Assuming these new pools are 50/50 osETH/base asset, that would be $0.0053 in incentives per $1 non-osETH liquidity TVL - a ~62% improvement to the DAO’s current incentives.
Note, this rough calculation does not include the fact that the osETH-ETH pool would be a Core Pool on Balancer which has the potential to save the DAO thousands of dollars each year.
StakeWise should take a data-driven approach to liquidity and incentives. Dashboards should be created that include slippage/spread data, volumes, incentives, peg stability, pool composition, APY (broken down between incentives and volumes), and utilization, all on a per pool basis and aggregated. This data will allow the DAO and the StakeWise Liquidity Committee to evaluate the liquidity strategy over time and identify areas for improvement.
The topic of liquidity is incredibly complex with a multitude of different options for deploying and incentivising osETH liquidity. The above details a route which utilizes the most battle-tested technology to reduce the overall risk and improves upon the capital efficiency of the DAO’s current liquidity strategy. Not only will the above strategy reduce the incentive costs for the DAO, but it will also provide osETH with the liquidity necessary for a Chainlink Price feed and high quality DeFi integrations.
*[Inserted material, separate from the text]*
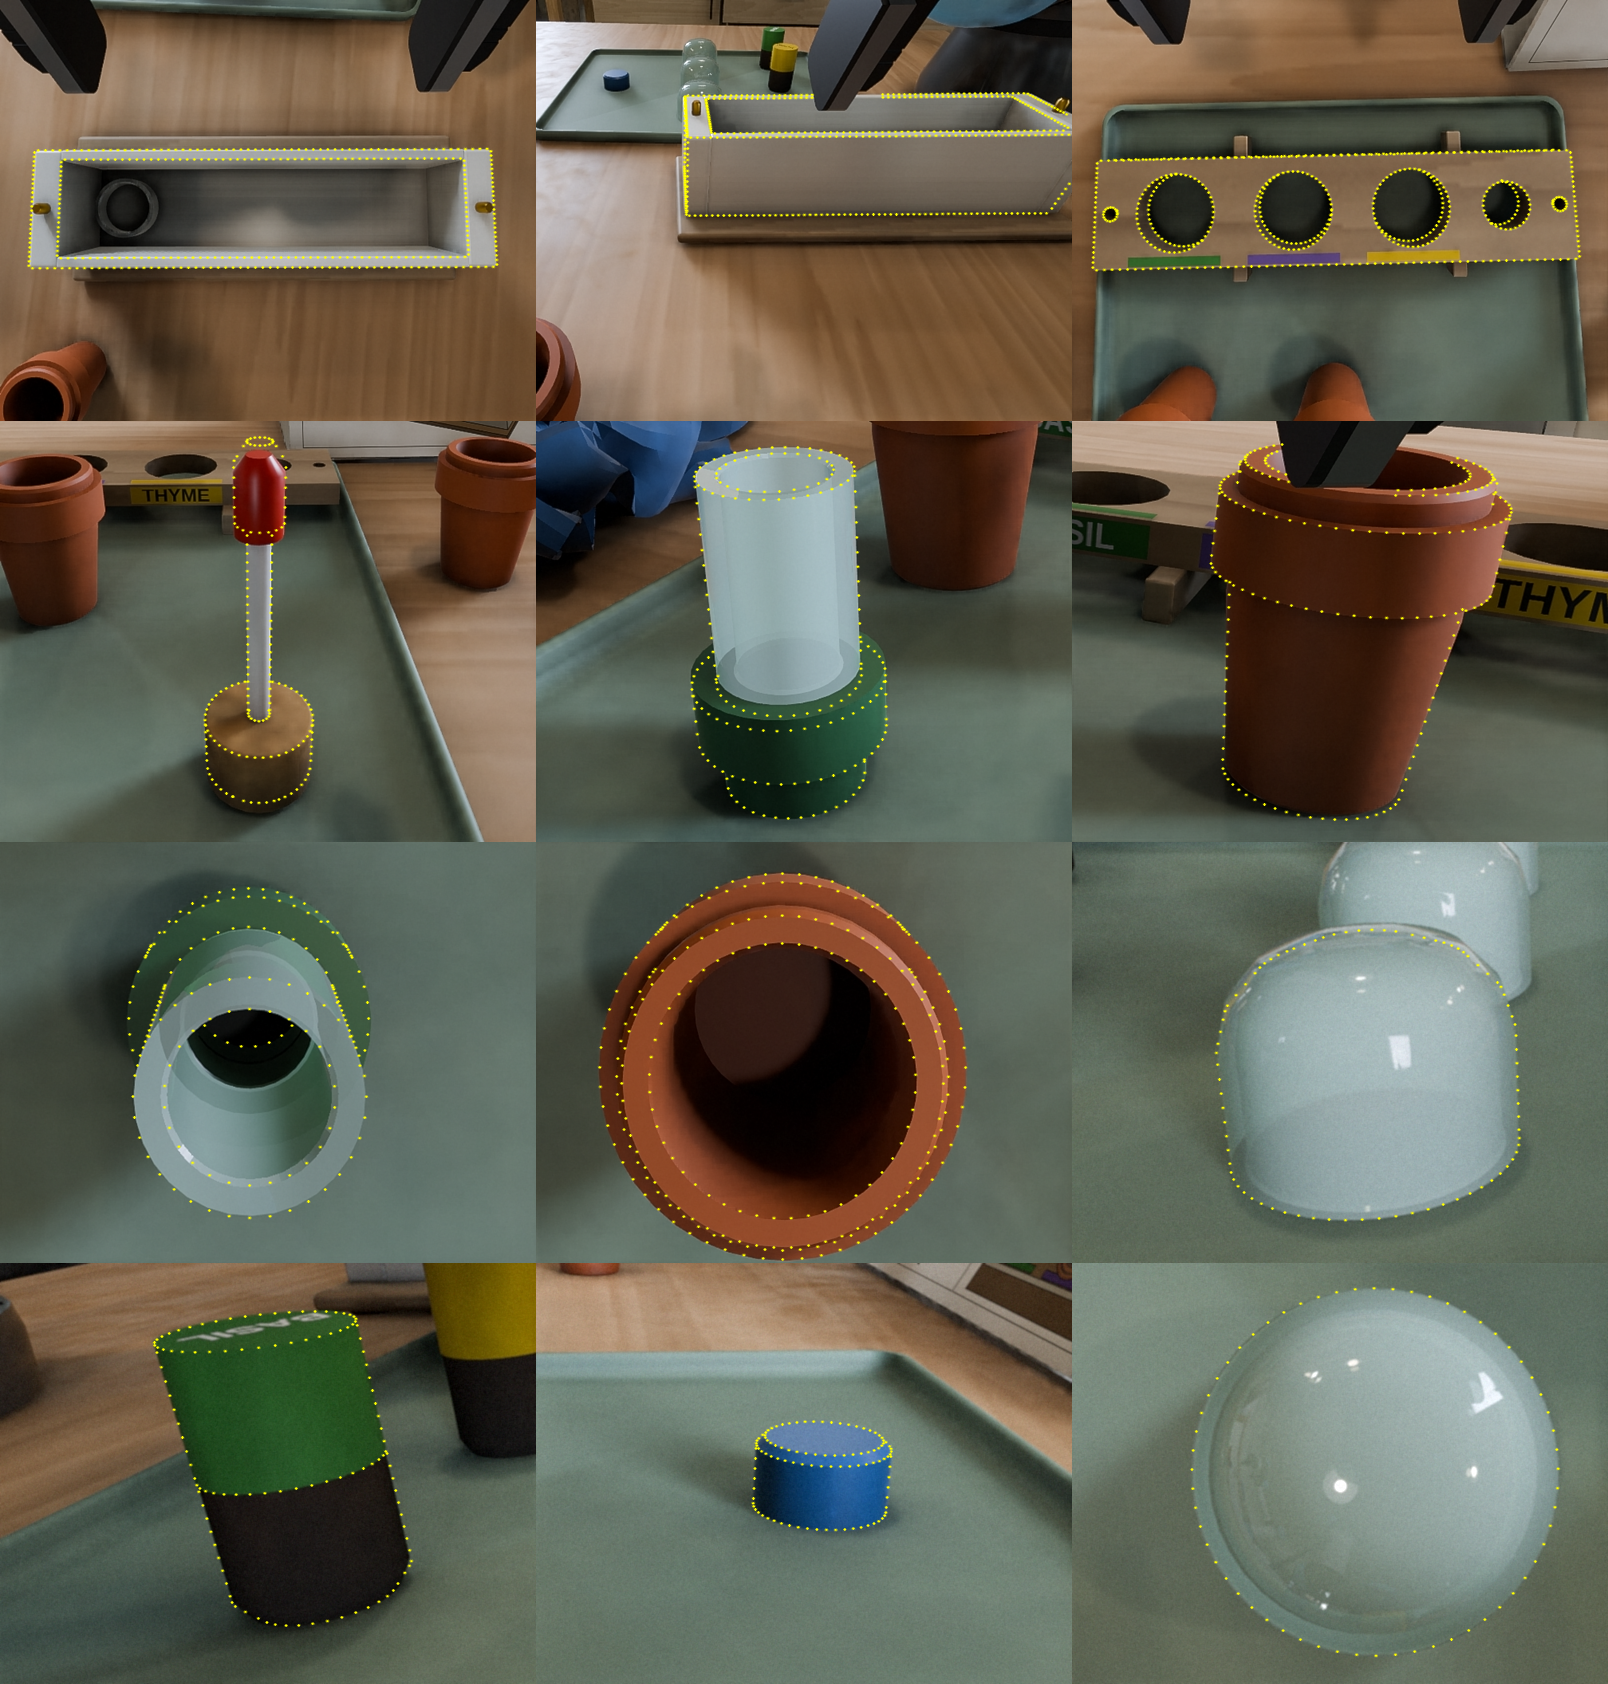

Please take the time to review this liquidity strategy alongside the proposal to introduce the StakeWise Liquidity Committee. Feedback from the community is important to help finalize the structure of the liquidity strategy before it heads to a vote.
Following feedback from the community, the following revisions are made to the osETH liquidity strategy:
» Monitoring must be in place to evaluate what happens to SWISE used as bribes to determine whether or not bribing does indeed increase the sell pressure compared to direct SWISE incentives. Analysis to also be done on the type of LPs in the new pool.
» Should sell pressure increase due to bribing, a fallback plan should be in place to reduce the amount of bribes and increase direct SWISE incentives. Direct SWISE incentives can be achieved by deploying SWISE emissions directly to users of Balancer and/or Aura. Quest, for example, would allow the SLC a high degree of flexibility for how capital is deployed as bribes vs direct incentives and provides a path towards a hybrid of bribing and direct incentives.
» The goal is not just to minimise the need for liquidity incentives via SWISE emissions, but to reduce those emissions to 0 in time.
» Actively explore the addition of solutions/liquidity pools that can help StakeWise obtain this liquidity goal, such as deploying a Boosted Balancer pool between osETH-ETH providing there is appetite for such pools by LPs.